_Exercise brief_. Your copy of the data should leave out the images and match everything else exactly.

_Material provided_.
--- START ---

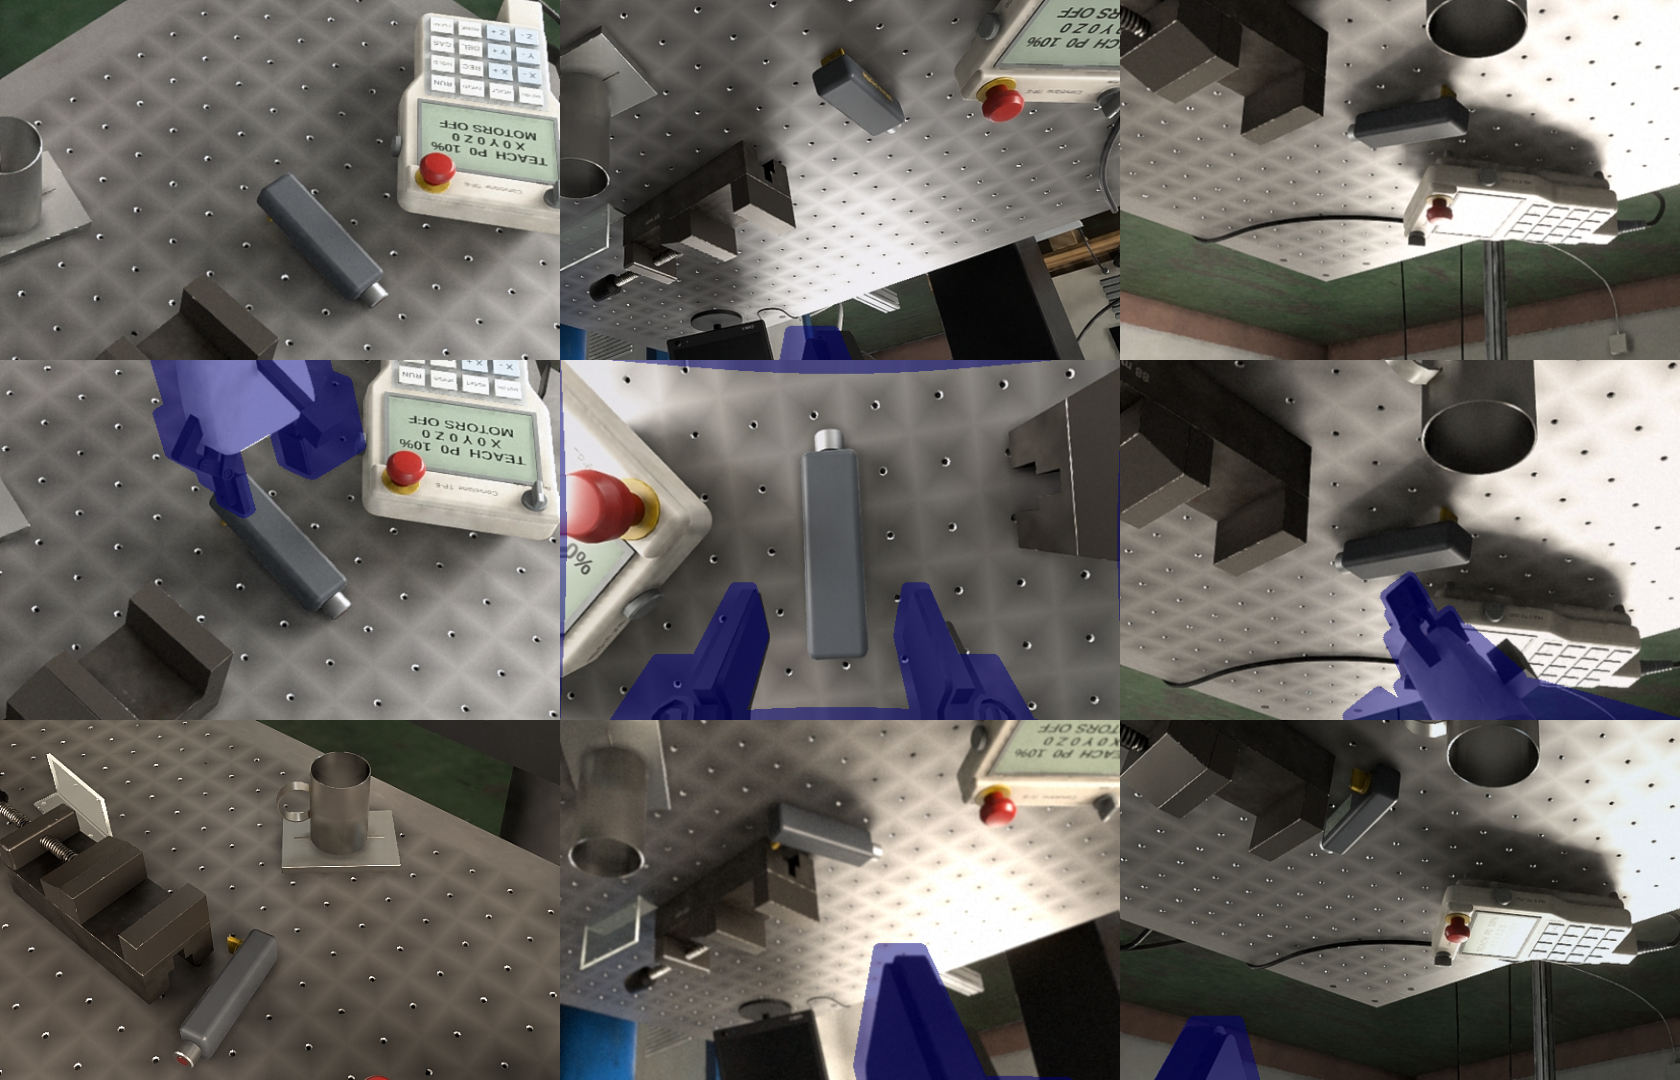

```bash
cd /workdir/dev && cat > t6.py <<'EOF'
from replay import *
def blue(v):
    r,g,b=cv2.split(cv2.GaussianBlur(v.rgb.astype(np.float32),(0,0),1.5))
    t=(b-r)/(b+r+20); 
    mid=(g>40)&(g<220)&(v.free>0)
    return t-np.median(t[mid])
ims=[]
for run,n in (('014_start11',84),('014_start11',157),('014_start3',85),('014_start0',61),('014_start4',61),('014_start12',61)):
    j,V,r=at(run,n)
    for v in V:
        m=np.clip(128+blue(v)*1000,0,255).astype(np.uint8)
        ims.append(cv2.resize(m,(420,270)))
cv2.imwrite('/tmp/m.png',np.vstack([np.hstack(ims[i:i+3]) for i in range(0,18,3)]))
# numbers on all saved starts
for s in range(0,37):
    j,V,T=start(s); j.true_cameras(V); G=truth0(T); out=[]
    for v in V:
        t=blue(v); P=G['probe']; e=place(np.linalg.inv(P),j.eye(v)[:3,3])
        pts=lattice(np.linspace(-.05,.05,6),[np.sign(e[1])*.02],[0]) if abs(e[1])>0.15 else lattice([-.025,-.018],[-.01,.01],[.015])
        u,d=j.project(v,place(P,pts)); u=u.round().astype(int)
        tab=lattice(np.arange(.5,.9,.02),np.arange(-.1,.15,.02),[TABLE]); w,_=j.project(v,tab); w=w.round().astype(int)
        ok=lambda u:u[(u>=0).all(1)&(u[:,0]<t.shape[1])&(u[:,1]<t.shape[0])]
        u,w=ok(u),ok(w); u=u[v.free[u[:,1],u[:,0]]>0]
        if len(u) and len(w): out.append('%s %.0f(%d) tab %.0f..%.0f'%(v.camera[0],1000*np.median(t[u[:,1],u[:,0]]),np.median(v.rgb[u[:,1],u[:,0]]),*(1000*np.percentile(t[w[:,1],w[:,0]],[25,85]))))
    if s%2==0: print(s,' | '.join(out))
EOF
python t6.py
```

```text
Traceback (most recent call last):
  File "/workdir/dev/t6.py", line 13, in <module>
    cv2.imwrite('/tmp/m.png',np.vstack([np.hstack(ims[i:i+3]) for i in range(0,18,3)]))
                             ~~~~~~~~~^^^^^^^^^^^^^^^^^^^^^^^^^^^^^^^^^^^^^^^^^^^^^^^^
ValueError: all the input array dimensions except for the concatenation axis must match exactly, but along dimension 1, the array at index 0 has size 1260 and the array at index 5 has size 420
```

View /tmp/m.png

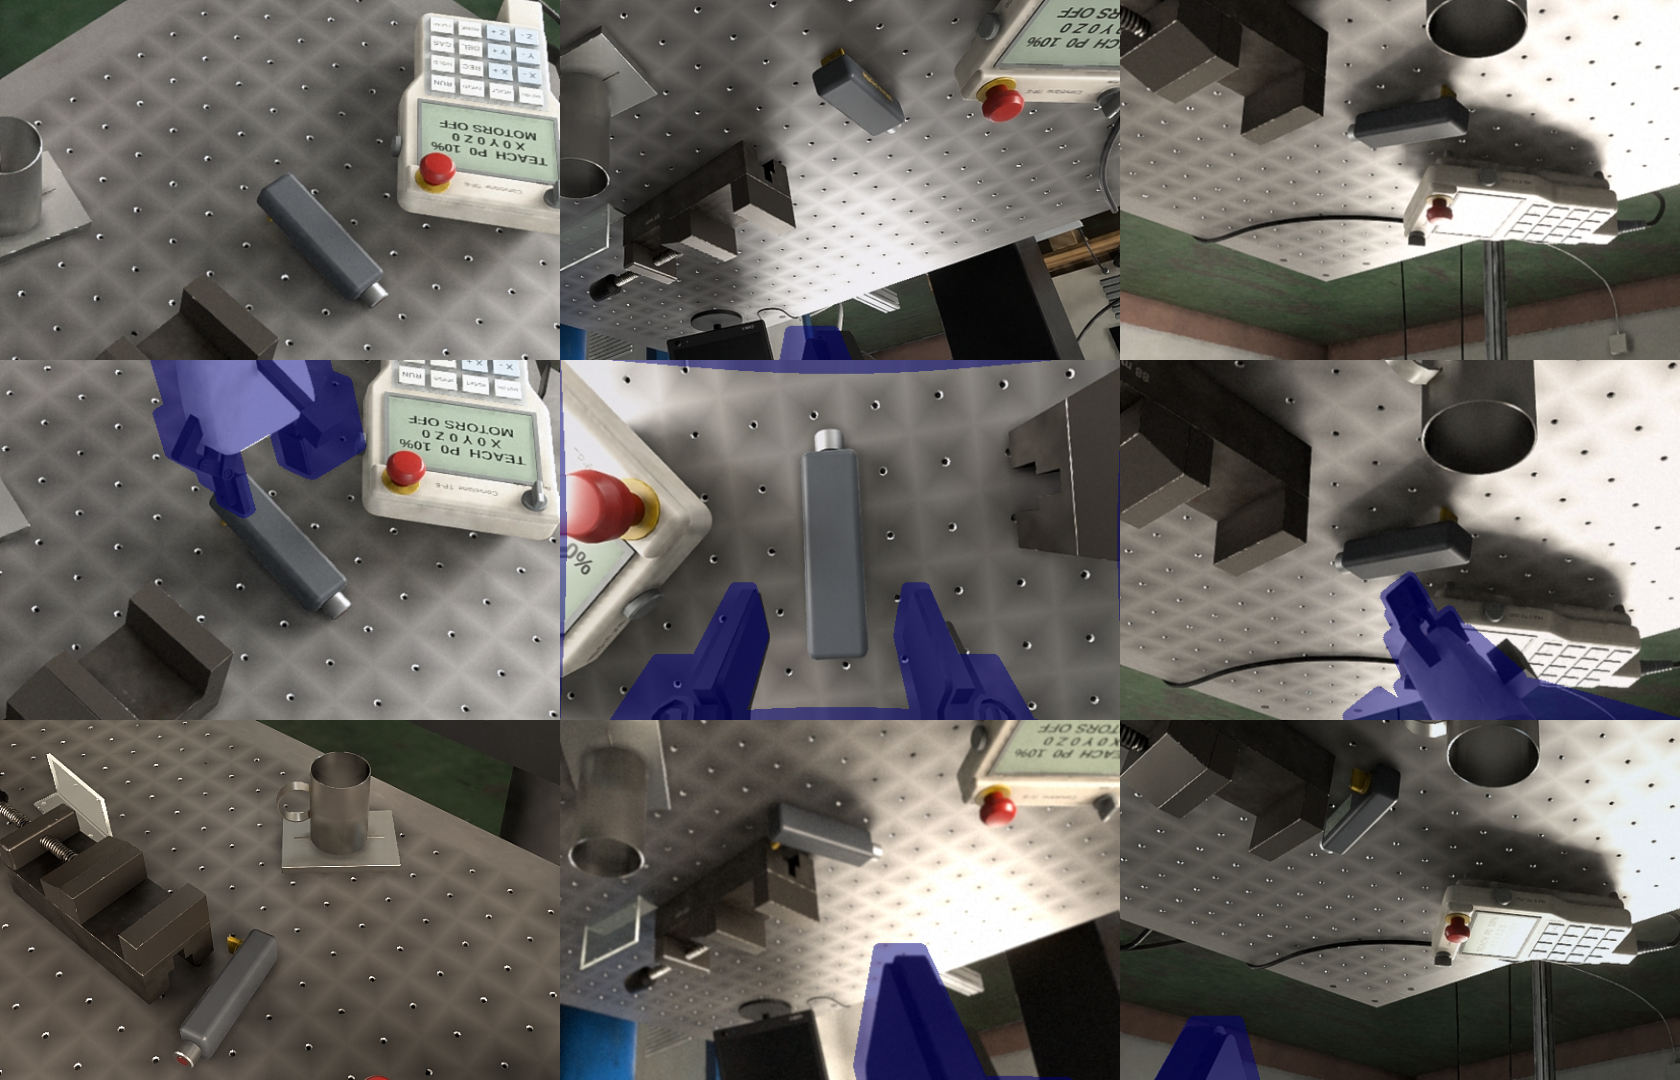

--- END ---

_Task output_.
```bash
cd /workdir/dev && cat > t6.py <<'EOF'
from replay import *
def blue(v):
    r,g,b=cv2.split(cv2.GaussianBlur(v.rgb.astype(np.float32),(0,0),1.5))
    t=(b-r)/(b+r+20); 
    mid=(g>40)&(g<220)&(v.free>0)
    return t-np.median(t[mid])
ims=[]
for run,n in (('014_start11',84),('014_start11',157),('014_start3',85),('014_start0',61),('014_start4',61),('014_start12',61)):
    j,V,r=at(run,n)
    for v in V:
        m=np.clip(128+blue(v)*1000,0,255).astype(np.uint8)
        ims.append(cv2.resize(m,(420,270)))
cv2.imwrite('/tmp/m.png',np.vstack([np.hstack(ims[i:i+3]) for i in range(0,18,3)]))
# numbers on all saved starts
for s in range(0,37):
    j,V,T=start(s); j.true_cameras(V); G=truth0(T); out=[]
    for v in V:
        t=blue(v); P=G['probe']; e=place(np.linalg.inv(P),j.eye(v)[:3,3])
        pts=lattice(np.linspace(-.05,.05,6),[np.sign(e[1])*.02],[0]) if abs(e[1])>0.15 else lattice([-.025,-.018],[-.01,.01],[.015])
        u,d=j.project(v,place(P,pts)); u=u.round().astype(int)
        tab=lattice(np.arange(.5,.9,.02),np.arange(-.1,.15,.02),[TABLE]); w,_=j.project(v,tab); w=w.round().astype(int)
        ok=lambda u:u[(u>=0).all(1)&(u[:,0]<t.shape[1])&(u[:,1]<t.shape[0])]
        u,w=ok(u),ok(w); u=u[v.free[u[:,1],u[:,0]]>0]
        if len(u) and len(w): out.append('%s %.0f(%d) tab %.0f..%.0f'%(v.camera[0],1000*np.median(t[u[:,1],u[:,0]]),np.median(v.rgb[u[:,1],u[:,0]]),*(1000*np.percentile(t[w[:,1],w[:,0]],[25,85]))))
    if s%2==0: print(s,' | '.join(out))
EOF
python t6.py
```

```text
Traceback (most recent call last):
  File "/workdir/dev/t6.py", line 13, in <module>
    cv2.imwrite('/tmp/m.png',np.vstack([np.hstack(ims[i:i+3]) for i in range(0,18,3)]))
                             ~~~~~~~~~^^^^^^^^^^^^^^^^^^^^^^^^^^^^^^^^^^^^^^^^^^^^^^^^
ValueError: all the input array dimensions except for the concatenation axis must match exactly, but along dimension 1, the array at index 0 has size 1260 and the array at index 5 has size 420
```

View /tmp/m.png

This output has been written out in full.